Литмир - Электронная Библиотека

Назрел, кроме того, вопрос: растет ли сумма счастья вместе с ростом материального благополучия, которому служит, по общему признанию, умственный труд, направленный на внешние вещи? Ответ известен: временно, до известного предела, пока богатство и спокойствие принимаются как благо, но не последняя цель. Затем Провидению делается безразлично, карать сытое или голодное человечество; богатых, пожалуй, оно бьет больнее… Да и отказ от «глубоких» истин, при всей их практической «неприменимости», не проходит даром. Человека начинают «изучать», подобно какой-нибудь молекуле или туманности, а значит, окончательно перестают понимать.

II. Внутренний человек

О прошлом и настоящем распространено два мнения, и оба ложные: будто в прошлом не было зол, известных современности – и будто все зло осталось в прошлом. Последнее убеждение доходит до отождествления зла и истории (болезнь либерального ума). На деле прошлое и настоящее сотканы из одного материала; вопрос в соотношении частей. Другое заблуждение говорить: есть только одно прошлое, которое мы и должны принять. Это неверно. Прошлое, вопреки грамматической видимости, не имеет единственного числа. Прошедших много. Для живущих речь не о «приятии фактов», но о выборе наследства, линии преемственности. Прошлое передает настоящему (а настоящее – будущему) целый пучок таких линий. И кто беспокоится о своем будущем, должен правильно выбрать себе прошлое.

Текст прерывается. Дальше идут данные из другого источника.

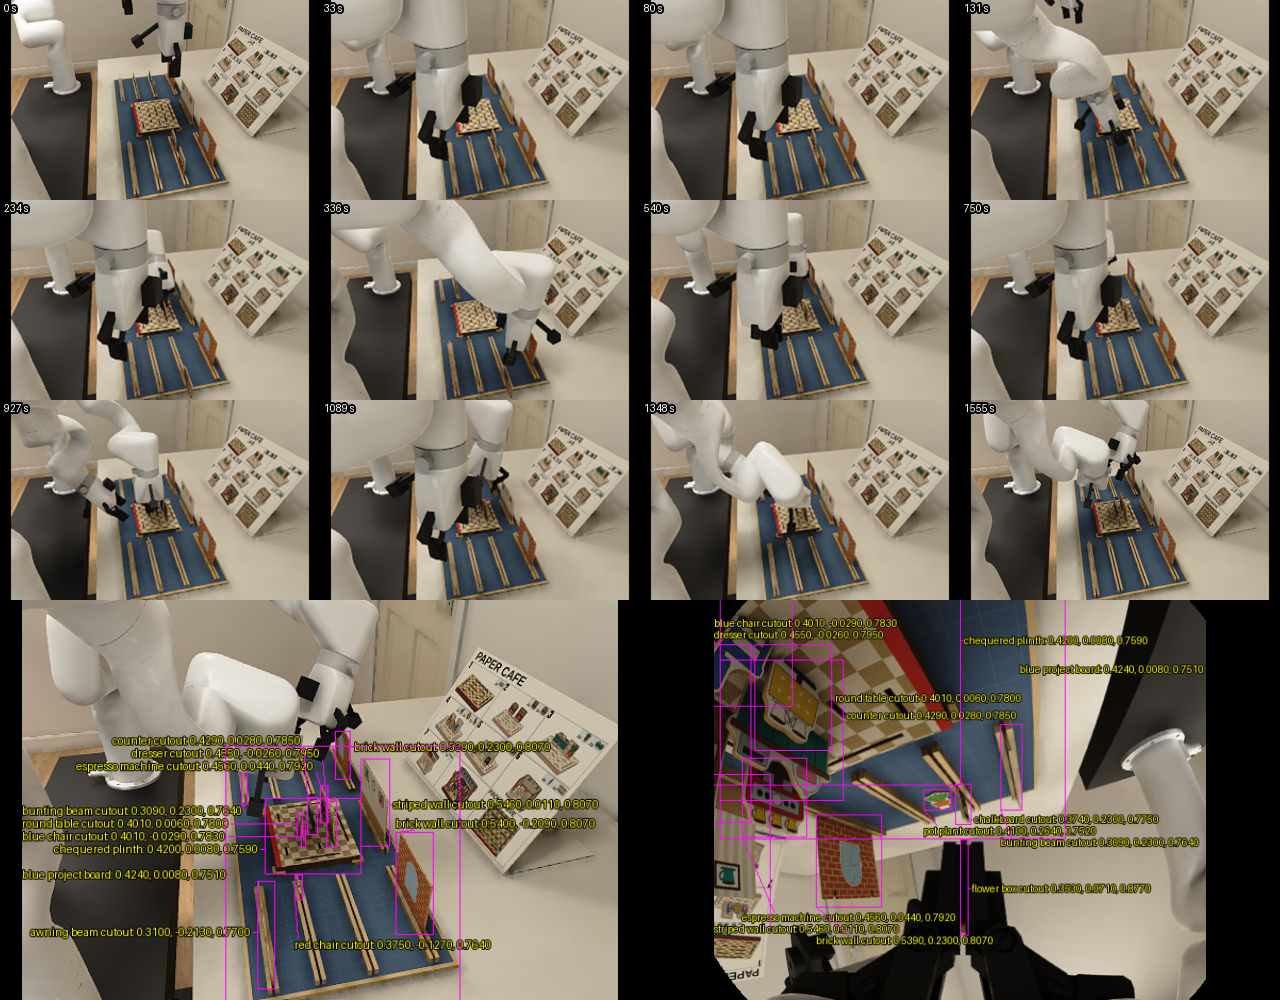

Одно из таких «множественных прошедших» – старый мир, прекративший бытие около 1917 года, а затем (по меньшей мере у нас, в России) искусственно вытравленный из памяти вместе со всеми его чертами, с правописания начиная1. Образ его распался, хотя все (или почти все) составляющие остались на месте. Судить о целом мы теперь можем только по отдельным уцелевшим частям, в основном книгам.

Ушедшая эпоха была в первую очередь эпохой книги, хотя (противоречие для современного взгляда) как писательство, так и чтение были доступны только образованному меньшинству. Книге, отношениям книги с человеческой личностью и самой этой личности «старый мир» придавал необыкновенное, не всем теперь понятное значение. Приглядимся к этому недавнему, но без следа ушедшему времени. Вернее, к его отношениям с человеком и книгой. Говорить я буду о «старом мире» вообще, но в первую очередь – на примере России.

Что, прежде всего, отличало «старый мир» от нового? Его обращенность вовнутрь, внимание к внутреннему человеку, выработанное христианством. Впоследствии революция вывернула мир наизнанку, сделав внешнее главным, а внутреннее – второстепенным.

Личность в том мире обладала значительно большей ценностью, чем теперь, причем не служебной (ценностью слуги, исполнителя, подчиненного, работника – будь он хоть академиком), а самостоятельной. В эти дни, к сожалению, самоценность личности, ее развитие – пустой набор слов. «Новый» мир знает личность «полезную» (государству или иному хозяину), «процветающую» материально (та же полезность, только позолоченная), но при этом ее содержание ни для кого не важно, в первую очередь для нее самой.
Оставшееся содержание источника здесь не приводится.